Even the NYT called out Wall St. on its IPO activity (or lack thereof) in February:
What the market is not doing so well is its core public function: allocating capital efficiently. Apple, for instance, is hugely profitable and sits on an enormous pile of cash; it is thus very unlikely to use its highly rated stock to pay for any acquisitions. It hasn’t used the stock market to raise money since 1981, and there’s a good bet it never will again.
Meanwhile, the companies in which people most want to invest, technology stars like Facebook and Twitter, are managing to avoid the public markets entirely by raising hundreds of millions or even billions of dollars privately. You and I can’t buy into these companies; only very select institutions and well-connected individuals can. And companies prefer it that way...
When the stock does trade, the deals can be negotiated quietly, in private markets, rather than fall victim to short-term speculation from the high-frequency traders who populate public markets. And companies love how private markets allow them to avoid much of the regulatory burden of being public...
...the stock market as a whole increasingly fails to reflect the vibrancy and heterogeneity of the broader economy. To invest in younger, smaller companies, you increasingly need to be a member of the ultra-rich elite.
At risk, then, is the shareholder democracy that America forged,
This story is, for me, the final indictment of all the lies about how Wall St. takes risks with patient capital. So, not only is Wall St. not investing in biotech; its not investing at all. The private markets of the plutocrats are taking over that function, leaving Wall St. to the HFT crooks and speculators and the "dumb money" of the public.
Bottom line:
The plutocrats are bleeding us dry. They don't care about anyone's future but their own. They don't care about keeping innovation going.

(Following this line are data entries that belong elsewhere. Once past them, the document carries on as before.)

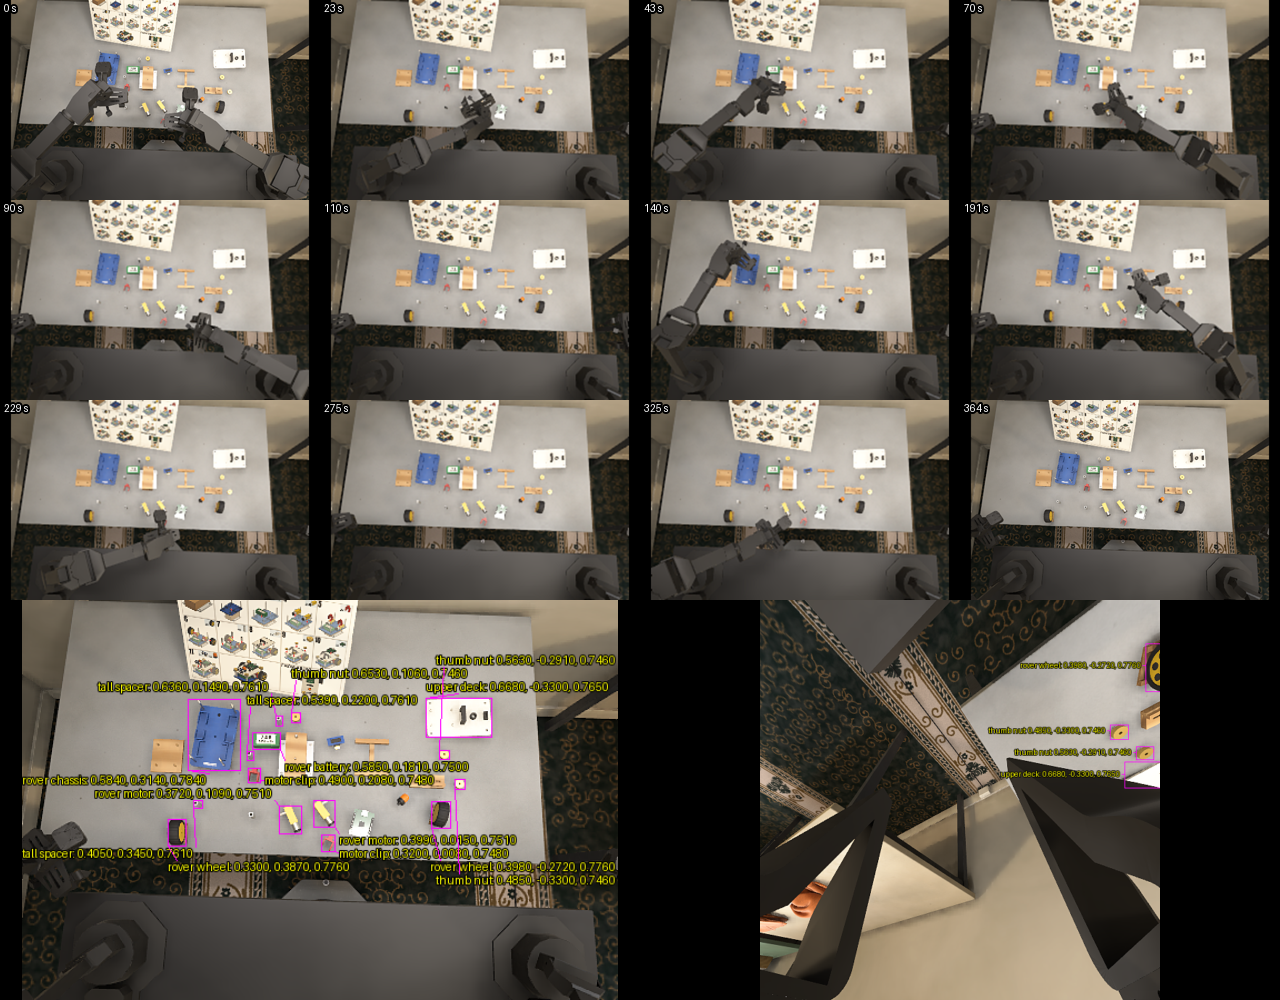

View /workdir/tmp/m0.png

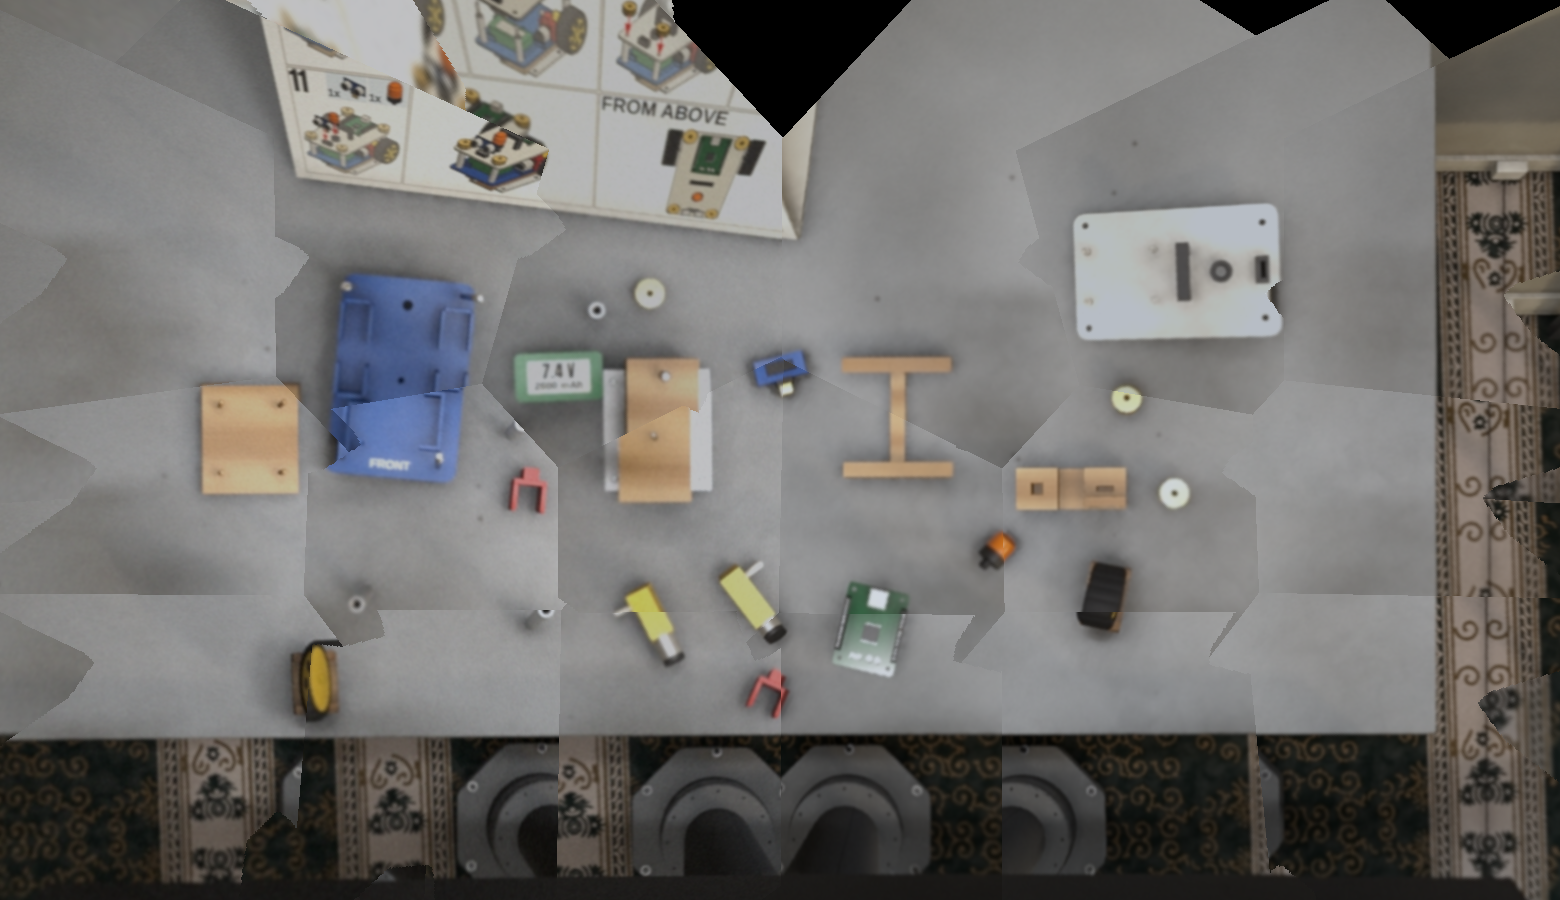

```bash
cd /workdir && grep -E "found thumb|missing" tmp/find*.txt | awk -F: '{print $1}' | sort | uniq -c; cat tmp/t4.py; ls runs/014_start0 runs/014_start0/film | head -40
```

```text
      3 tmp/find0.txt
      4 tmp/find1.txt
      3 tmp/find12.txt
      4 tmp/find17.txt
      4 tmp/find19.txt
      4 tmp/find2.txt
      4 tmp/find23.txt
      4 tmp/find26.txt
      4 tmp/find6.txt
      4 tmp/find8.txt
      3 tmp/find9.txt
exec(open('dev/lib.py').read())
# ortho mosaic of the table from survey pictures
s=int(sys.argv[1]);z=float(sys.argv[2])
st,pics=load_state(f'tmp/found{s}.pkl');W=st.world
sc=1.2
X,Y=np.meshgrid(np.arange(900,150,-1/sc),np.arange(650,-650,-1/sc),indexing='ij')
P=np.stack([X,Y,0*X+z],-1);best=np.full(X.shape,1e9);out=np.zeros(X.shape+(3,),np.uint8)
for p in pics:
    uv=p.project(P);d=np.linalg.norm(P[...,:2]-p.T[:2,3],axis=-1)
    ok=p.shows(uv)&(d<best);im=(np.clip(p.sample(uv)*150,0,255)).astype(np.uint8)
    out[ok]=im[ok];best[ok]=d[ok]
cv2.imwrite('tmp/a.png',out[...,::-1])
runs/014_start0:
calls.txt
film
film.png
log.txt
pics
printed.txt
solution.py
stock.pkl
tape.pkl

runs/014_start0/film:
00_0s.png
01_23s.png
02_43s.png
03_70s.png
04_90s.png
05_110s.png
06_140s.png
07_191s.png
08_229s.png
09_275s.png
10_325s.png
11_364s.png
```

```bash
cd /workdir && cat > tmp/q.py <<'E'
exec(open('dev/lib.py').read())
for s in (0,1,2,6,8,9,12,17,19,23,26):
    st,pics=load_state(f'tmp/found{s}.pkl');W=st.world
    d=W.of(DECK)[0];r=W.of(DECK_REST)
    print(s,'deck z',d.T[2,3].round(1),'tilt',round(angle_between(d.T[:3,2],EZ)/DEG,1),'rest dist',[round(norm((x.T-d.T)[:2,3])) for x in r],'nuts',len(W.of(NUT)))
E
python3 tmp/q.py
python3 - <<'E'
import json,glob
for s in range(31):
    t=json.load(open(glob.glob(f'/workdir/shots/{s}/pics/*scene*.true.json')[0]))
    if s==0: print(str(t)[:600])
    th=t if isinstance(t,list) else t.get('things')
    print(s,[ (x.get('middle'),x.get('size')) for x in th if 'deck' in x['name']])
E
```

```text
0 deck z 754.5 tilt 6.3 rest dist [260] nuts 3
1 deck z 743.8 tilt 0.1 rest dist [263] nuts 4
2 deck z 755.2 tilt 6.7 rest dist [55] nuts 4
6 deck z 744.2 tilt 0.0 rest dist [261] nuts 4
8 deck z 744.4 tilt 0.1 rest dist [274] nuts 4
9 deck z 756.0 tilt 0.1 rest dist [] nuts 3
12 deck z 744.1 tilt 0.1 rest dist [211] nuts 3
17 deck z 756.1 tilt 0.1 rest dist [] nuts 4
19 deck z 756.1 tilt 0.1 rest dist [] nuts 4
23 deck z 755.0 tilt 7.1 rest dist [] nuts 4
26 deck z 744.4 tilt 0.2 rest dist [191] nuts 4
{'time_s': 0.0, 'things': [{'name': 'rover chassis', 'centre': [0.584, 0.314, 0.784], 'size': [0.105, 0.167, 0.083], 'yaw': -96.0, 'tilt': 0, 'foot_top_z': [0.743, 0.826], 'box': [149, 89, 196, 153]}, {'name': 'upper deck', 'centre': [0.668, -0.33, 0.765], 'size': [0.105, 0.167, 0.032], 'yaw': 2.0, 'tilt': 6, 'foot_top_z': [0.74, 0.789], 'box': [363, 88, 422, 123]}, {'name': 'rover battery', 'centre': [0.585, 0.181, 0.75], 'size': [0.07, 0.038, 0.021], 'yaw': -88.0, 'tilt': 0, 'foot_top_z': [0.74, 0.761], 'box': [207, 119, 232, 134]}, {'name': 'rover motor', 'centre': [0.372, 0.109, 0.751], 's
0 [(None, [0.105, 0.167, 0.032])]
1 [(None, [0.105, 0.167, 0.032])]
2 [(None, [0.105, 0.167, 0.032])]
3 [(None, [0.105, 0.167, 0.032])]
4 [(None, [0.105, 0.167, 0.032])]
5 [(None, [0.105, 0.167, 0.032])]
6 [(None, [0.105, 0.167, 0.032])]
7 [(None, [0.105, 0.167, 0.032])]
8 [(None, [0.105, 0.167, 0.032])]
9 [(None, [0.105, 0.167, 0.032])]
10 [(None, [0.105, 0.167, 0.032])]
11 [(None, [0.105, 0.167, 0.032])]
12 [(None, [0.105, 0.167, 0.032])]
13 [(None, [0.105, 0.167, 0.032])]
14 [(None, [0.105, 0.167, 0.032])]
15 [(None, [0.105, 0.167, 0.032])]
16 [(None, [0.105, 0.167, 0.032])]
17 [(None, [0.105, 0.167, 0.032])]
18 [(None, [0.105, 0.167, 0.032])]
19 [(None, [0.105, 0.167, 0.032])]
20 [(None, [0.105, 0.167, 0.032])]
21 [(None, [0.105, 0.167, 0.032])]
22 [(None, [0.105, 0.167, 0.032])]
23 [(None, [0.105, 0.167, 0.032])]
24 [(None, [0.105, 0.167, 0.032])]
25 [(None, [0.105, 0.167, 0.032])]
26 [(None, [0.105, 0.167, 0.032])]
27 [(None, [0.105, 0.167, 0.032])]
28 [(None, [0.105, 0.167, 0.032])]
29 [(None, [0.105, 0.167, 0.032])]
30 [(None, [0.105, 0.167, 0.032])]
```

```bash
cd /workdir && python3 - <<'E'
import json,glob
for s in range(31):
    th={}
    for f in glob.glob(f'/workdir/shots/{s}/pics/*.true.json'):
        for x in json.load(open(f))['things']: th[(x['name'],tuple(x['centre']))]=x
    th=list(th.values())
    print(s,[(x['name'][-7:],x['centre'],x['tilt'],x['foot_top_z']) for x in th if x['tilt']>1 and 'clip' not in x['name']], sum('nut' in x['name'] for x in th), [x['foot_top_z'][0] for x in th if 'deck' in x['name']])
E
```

Now they are in the process of privatizing/ monopolizing IPOs, again, for the gain of the top 1%. And only immediately profitable "innovations" will be funded.
America isn't a democracy anymore. America is dinner for the super rich and the global corporations. It is merely a cow that is less skinny than the rest of the cows in the world; but at the rate they are devouring it, that won't last much longer.
How can anyone with scientific training or a science-based job stay silent about the naked demolition of intellectual America? The callous and cynical neglect of the very innovators that our financial and corporate overlords lionize is just one more load of horrible karma for the coming collapse into corporate neo-Feudalism.
Afterword:
The young biotechies I talk to say the article in the intro is pretty accurate. You can't get hired in today's job market without experience; and if you just came out of school, you have no experience. So pharma and biotech workforces are bifurcating. They are not hiring enough young folks. They are firing people in the 40-55 age range because they cost too much. The suits at the top are doing just fine, thank you. The whole business is kept afloat by people in the 30-45 age range, who somehow got experience and are willing to work like dogs. But, at the rate they are screwing young talent, soon no one will go into the field. In 20 years, when the grads to whom they should have given jobs and experience aren't there, biotech will move elsewhere and the corporate money will follow. America will be discarded like an old clunker car.
Just FYI, the same thing happened to chemists in America over the last decade. We have off-shored a huge amount of chemistry to China, where pay is lower, pollution regulations are laxer, and there are more job applicants for every decent job than here.
So, scratch chemistry and biology. Tell me exactly where this country intends to innovate?